Все еще держа ее за руку, он наклонился к Кристине. Она слегка запрокинула голову, словно сделала это неохотно. Ее пальцы сжались вокруг его пальцев, и это легкое давление вызвало вибрацию в его теле… пульсирующий, неодолимый поток,
Маркус наклонился ближе. Всего в одном дыхании от ее губ он замер, его сердце громко стучало. Он отчетливо вспомнил боль потери, горе и злость… недели, месяцы этих переживаний. Но затем он также вспомнил сладость и нежную податливость поцелуев, которые он украл много лет назад.
Его губы коснулись ее, и это стало потрясением, острым и сладостным одновременно, и мягким тоже, и таким знакомым… и к этому примешивалась пронзительная боль желания. Именно это желание заставило Маркуса обхватить ее руками и притянуть ближе к себе, и поцеловать ее долгим и глубоким поцелуем… чего он никогда не осмелился сделать десять лет назад.
Но сейчас все было по-другому. Кристина больше не была наивной маленькой девочкой, легко пугающейся своего желания. Ее губы раскрылись, чтобы впустить его язык, и она растаяла, прижавшись к нему, отвечая на его эротический вызов как женщина, испытывающая нежную страсть.
Она была такой теплой в его объятиях, словно возвращение домой, словно любовь и семья. И все же это также не было и безопасным очагом, потому что, как Маркус быстро узнавал, ее тепло подпитывало его желание, и огонь разгорался очень быстро.
Ее крепкие груди прижались к шерсти его фрака, но это было недостаточно. Его руки двигались по ее спине, прижимая ее ближе, но недостаточно близко, потому что его перчатки прикасались к шелку, а Маркус хотел, чтобы плоть касалась плоти. Его руки легли на основание ее позвоночника, затем – на прелестный изгиб бедер. Кристина была достаточно близко, чтобы осознавать его болезненное возбуждение. Маркус хотел, чтобы она была еще ближе, хотел что есть сил прижать ее к себе, но это только ухудшило бы дело. Он уже терял над собой контроль.
Маркус оторвался от ее рта. Он собирался и вовсе отпустить ее, но в тот же момент, когда Кристина начала отстраняться, его руки сжались на ее талии.

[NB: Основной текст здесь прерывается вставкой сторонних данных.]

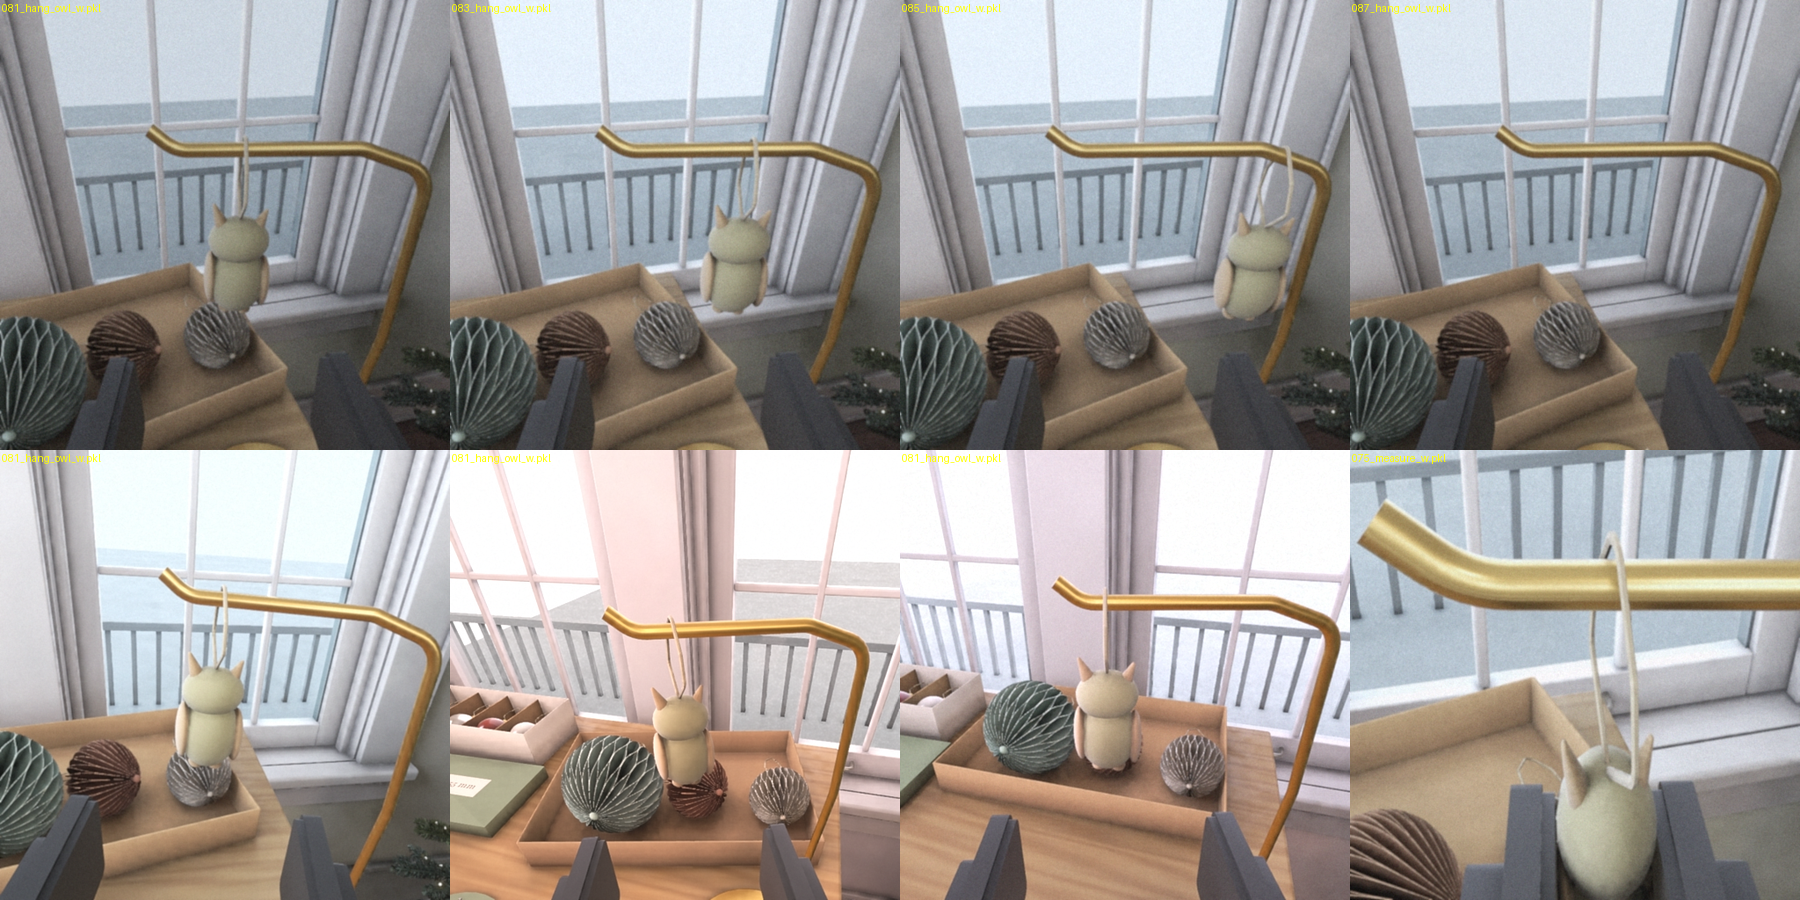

– Теперь ты не сможешь вернуться в зал, – произнес он, еле ворочая языком. – Ты вся… растрепана. – Восхитительно растрепана. Ее аккуратная прическа развалилась, платье соблазнительно помялось, а дыхание участилось. Маркус подумал о том, каким образом он может привести ее в еще более взъерошенное и разгоряченное состояние, и его собственное дыхание сделалось затрудненным. Он притянул ее ближе. Кристина застыла и напряглась.
– Не дразни меня, Кристина, – проговорил он. – Я всего лишь хочу еще раз поцеловать тебя.
– Нет, – ответила она. – Я дала тебе дюйм, который ты хотел – а ты преодолел десять миль. Затем ты имел наглость сообщить мне, что я растрепана – словно я сама сделала все это – с целью привести тебя в смятение, как полагаю.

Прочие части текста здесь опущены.